Gordon Douglas: Yes, we started this program about two years ago. We’ve actually a two annual conferences. But the most recent one in February was called Entrepreneurship, Food Entrepreneurship, how we emphasize Princeton Entrepreneurs, because we coupled it with the career services event for students. We’re trying to get students to not just go into the financial industry or law, medicine, the traditional trajectory, but get some of them who will be interested in doing things to help solve this incredible world problem. And it was very, very successful in that regard. We had number of panels four, five panels, each of which has four or five participants, who only spoke for maybe five minutes a piece and then there was plenty of time for discussion from the floor and amongst the panelists. But we had people who were inventors of things or a processes. We did have one about actually people trying to change and improve food on the plate, as it where. But we had other people talking about how particular foods are grown, how to make things better. And a number of people had started companies that we’re working in this area. So it was a really very exciting event, a lot of student participation and student excitement over the event. We plan to continue.

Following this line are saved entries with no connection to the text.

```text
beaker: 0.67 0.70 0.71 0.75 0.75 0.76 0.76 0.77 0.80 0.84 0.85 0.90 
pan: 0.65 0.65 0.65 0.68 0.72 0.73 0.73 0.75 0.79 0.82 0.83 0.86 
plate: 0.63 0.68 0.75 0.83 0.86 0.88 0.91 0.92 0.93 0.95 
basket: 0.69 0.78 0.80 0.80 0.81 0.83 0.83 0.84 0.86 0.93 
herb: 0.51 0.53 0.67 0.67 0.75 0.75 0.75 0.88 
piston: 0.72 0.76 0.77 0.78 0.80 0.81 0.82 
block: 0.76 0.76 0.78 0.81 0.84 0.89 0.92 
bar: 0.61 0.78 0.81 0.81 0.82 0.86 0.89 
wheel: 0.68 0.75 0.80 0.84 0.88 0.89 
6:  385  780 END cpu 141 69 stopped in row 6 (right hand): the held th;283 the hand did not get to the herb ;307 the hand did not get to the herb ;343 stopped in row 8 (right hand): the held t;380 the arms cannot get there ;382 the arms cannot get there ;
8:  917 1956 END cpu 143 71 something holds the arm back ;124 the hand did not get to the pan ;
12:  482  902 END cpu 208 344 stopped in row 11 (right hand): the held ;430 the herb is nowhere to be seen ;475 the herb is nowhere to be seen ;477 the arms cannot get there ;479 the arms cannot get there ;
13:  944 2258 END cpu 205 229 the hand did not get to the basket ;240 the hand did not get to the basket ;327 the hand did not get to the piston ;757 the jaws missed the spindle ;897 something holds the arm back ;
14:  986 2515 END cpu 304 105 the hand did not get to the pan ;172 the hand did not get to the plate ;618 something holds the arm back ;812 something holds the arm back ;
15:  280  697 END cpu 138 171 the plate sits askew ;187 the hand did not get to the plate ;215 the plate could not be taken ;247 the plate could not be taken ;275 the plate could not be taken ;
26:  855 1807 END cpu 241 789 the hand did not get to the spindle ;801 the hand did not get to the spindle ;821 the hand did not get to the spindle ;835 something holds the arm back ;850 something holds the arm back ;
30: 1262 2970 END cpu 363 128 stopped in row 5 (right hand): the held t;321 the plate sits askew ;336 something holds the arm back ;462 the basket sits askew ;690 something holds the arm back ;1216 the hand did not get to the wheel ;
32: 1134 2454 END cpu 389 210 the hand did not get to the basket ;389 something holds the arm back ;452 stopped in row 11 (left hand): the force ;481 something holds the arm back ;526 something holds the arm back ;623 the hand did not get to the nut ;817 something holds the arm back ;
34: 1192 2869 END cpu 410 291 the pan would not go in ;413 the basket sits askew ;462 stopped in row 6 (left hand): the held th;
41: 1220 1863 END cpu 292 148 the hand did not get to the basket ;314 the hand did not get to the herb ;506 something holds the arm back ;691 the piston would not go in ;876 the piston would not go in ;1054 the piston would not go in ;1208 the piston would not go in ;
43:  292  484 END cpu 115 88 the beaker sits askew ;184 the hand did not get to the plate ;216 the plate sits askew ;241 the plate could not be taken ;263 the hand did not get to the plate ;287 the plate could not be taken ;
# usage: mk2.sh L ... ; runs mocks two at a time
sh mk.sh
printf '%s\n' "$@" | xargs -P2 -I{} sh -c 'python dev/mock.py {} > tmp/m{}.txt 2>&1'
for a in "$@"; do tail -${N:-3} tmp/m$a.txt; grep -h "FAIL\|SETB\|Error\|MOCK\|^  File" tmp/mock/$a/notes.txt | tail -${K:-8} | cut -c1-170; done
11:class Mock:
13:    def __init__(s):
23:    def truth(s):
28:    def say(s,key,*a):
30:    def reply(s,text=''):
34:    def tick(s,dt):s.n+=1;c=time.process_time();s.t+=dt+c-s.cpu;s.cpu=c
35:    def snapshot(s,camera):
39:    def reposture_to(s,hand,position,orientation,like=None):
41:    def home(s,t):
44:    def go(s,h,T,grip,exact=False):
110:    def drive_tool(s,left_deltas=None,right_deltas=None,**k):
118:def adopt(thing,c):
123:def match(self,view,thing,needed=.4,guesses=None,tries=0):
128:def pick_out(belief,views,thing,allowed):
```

Ralph Nader: Well, we have a day on Breaking Through Power called breaking through the media. We want the kind of media that has much more time and space for serious content like Dr. Douglas has just described. That kind of conference that you had at the Woodrow Wilson School at Princeton University would have been televised all over the country. And all kinds of people would pick it up at other schools and say, “Hey look! Why can’t we do this at Cumberland School? Why can’t we do this at Ohio State or San Diego State or Berkeley?” One thing that interested me about your project, Gordon, is that there were different parts of Princeton University’s Departments, who were working on some aspect of food, and they really didn’t even know each other. You helped bring them together. This is a real problem around the country, the kind of micro silos of people who are right next to each other but really don’t even know it and don’t collaborate so there’s an aggregation. The whole is greater than the parts. You want to describe a problem that’s very wide spread in Washington and around the country?

Gordon Douglas: Yes. No, I agree with you 100%. I think that there’s no question that when we started this program two years ago my wife and I we were told that there’s nobody on the Princeton campus working on food, that it’s a very basic scienceoriented, basic research kinds of questions of the faculty oriented in that direction and not towards more practical questions surrounding food. Well of course, there’s some really basic science questions pertaining to food that are terribly important. But, we began to talk to people, and we found out there were lots of people working on food. They didn’t know each other. One of the interesting things is, there’s no Department of Food in a college or university. There are Departments of Chemistry and Biology and Molecular Biology and Engineering and English and so on and so forth, traditional departments. We found that there are people in many of these different departments, for instance, one of the professors comes from civil environmental engineering. And he’s is really interested in the growth of food in Sub Saharan Africa where water is scarce and what plants do you grow as crops and so on and so forth, and how do you irrigate them, and that kind of thing. There’s another famous behavioral psychologist, who is interested in why people become obese, what drives their behavior in overeating, and how can you change that from the behavioral psychology point of view. They’re people coming a it, again, from different points of view. So, we coalesced people together. I'm not sure we everybody together yet. But we've done pretty good job of it.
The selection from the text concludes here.